Tanju Çolak ile Ali Gültiken gol krallığı için çekişiyordu. Tanju Avrupa’nın en iyi gol vuruşu yapan, her yıl belli sayıda gol atan oyuncu istikrarını koruyordu. Ali de o yıl çok formdaydı, o da atıyordu.

Vedat ağabeyin golcülerle ilgili yorumu anlamlıydı: “Ali isterse değil, top isterse gol olur!” Fenerbahçe maçına baktım. Pozisyon buluyorlar. Şut atıyorlar. Ancak, bir türlü dikdörtgen alandan içeri topu atamıyorlar.

Vedat ağabeyin yorumuyla ‘top istemiyor’ Görünen, Fenerbahçe’nin ‘topun gol olmayı istemesini sağlayacak net bir golcüye’ ya da hangi oyuncu olursa olsun, “Bunu atarım” diyecek inanca ihtiyacı var.

Telaş fazla, acelecilik, inançsızlık, güvensizlik fazla… Futbolcular, güvenle ve inanarak şut atmıyorlar. Yalnızca, yaratılan pozisyonların devamını sağlamak, gelişimi tamamlamak için topa vuruyorlar.

Sezon başından bu yana belki de en çok pozisyon yaratan, en çok şut atan takımların arasında yer alan Sarı-Lacivertliler, Anderlecht karşısında da benzer sayısal değerlere yaklaştı. Maçın başında rakibin bir iki atağını durdurup, oyunu önce orta alana, sonra rakip alana yıktılar.

Şutlar, pozisyonlar birbirini izledi. İkinci yarıda da durum aynıydı. Görünen şu ki, Fenerbahçe’nin toplu savunma anlayışı, gol yese de, az hata yapan, topun arkasına geçebilen bir sisteme oturdu.

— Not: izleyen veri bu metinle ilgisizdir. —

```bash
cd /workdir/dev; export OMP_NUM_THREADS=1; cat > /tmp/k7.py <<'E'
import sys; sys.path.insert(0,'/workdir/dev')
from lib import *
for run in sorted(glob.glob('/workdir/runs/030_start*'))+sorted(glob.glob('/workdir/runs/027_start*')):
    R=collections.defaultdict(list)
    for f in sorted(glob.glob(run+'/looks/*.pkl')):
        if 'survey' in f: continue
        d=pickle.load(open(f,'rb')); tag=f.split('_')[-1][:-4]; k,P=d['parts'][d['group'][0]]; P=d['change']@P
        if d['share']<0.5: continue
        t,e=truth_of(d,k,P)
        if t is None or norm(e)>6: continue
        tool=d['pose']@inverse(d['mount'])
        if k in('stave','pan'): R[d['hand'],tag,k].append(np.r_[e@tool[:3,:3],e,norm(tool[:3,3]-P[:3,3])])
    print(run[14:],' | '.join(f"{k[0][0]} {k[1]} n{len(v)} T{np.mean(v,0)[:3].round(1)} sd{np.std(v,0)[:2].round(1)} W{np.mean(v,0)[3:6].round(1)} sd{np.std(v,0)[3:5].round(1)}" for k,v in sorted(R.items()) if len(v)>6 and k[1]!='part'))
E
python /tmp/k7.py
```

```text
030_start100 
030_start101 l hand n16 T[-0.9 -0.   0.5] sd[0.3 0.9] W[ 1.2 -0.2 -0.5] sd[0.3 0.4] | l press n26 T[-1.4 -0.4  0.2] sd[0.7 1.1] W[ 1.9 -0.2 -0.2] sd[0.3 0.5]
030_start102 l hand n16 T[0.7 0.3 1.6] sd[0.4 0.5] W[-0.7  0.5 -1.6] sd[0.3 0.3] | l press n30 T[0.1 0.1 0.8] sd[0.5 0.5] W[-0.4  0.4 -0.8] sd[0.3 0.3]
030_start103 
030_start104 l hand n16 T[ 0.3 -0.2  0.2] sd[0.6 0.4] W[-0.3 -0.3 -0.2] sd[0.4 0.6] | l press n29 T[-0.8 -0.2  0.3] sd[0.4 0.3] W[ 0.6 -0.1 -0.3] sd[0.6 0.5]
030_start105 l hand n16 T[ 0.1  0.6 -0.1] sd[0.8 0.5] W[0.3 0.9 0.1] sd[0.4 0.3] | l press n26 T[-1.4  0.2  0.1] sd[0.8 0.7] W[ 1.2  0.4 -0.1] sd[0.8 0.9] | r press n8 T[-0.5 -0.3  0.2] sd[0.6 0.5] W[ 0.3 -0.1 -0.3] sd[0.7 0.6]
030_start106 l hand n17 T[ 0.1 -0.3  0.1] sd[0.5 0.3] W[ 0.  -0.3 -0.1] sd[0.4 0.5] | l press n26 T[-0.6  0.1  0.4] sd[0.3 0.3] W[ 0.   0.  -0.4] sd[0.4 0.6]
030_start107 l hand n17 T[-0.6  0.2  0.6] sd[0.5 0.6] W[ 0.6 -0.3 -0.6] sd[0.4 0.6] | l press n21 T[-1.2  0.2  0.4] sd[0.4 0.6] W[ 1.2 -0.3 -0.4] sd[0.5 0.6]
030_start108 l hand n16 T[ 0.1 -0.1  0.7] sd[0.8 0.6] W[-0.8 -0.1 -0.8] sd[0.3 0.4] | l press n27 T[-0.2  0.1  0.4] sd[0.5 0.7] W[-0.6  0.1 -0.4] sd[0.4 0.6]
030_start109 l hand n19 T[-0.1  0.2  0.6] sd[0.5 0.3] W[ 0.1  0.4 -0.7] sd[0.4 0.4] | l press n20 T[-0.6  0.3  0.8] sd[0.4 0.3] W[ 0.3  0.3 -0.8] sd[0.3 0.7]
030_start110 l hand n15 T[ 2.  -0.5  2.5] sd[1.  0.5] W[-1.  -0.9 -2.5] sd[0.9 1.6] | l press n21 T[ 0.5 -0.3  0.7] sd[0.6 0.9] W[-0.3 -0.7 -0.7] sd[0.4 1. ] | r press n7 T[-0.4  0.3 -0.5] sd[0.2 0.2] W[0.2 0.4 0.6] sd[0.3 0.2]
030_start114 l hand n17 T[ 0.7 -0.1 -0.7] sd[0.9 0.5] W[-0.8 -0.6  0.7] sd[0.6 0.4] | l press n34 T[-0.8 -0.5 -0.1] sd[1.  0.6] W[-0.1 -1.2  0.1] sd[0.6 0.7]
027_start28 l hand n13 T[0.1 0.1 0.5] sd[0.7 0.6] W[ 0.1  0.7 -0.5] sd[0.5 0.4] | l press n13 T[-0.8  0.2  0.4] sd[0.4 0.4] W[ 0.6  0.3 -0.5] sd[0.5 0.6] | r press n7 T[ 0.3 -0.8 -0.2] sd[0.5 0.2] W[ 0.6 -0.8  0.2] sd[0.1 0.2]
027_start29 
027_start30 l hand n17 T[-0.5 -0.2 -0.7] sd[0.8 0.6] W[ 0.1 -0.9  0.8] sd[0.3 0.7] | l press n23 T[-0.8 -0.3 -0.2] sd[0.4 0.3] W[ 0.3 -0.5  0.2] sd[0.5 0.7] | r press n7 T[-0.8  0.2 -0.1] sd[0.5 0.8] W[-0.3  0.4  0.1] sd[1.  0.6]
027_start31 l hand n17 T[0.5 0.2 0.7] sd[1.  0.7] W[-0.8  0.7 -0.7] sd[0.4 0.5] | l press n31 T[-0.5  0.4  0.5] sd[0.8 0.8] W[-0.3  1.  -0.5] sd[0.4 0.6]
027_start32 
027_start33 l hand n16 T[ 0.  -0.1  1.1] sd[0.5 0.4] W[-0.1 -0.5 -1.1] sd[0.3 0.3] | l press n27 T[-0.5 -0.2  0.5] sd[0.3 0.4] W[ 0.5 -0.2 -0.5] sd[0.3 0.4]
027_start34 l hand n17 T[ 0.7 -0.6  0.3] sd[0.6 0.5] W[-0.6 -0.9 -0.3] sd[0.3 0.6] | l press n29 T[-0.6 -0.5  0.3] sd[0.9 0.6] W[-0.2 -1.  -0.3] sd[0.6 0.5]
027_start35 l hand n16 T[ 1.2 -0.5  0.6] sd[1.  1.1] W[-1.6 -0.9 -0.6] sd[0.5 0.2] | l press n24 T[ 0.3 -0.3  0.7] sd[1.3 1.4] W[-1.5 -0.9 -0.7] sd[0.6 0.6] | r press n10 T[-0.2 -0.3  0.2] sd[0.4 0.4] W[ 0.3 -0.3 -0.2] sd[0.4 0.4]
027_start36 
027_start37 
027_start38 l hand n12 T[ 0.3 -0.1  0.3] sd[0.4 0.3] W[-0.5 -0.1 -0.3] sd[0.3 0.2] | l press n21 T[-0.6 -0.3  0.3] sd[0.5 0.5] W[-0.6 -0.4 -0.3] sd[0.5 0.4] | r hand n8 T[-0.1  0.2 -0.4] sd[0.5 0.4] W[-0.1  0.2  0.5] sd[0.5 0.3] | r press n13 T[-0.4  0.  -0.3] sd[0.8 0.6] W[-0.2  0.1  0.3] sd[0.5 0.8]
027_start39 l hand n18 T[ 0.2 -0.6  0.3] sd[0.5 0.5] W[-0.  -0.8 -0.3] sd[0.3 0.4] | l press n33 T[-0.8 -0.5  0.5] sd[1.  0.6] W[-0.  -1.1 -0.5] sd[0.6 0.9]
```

Sorun, gol yollarında… Fenerbahçe çalıştırıcılarına, nacizane bir önerim olacak. Kaleciler şut antrenmanlarını çok severler… Net vuruşlar gelir, onlar da refleks gösterip, estetik görüntü yaratırlar.

Boş verin kalecilerin plonjon keyiflerini parlatmayı, ‘gol’ antrenmanı yaptırın. Oyuncular, plase atsınlar, aşırtma vursunlar, vurur gibi yapıp, kaleciyi yanıltsınlar… ‘Gol atmayı’ öğrensinler. Bakın o zaman ‘top ne istiyor?’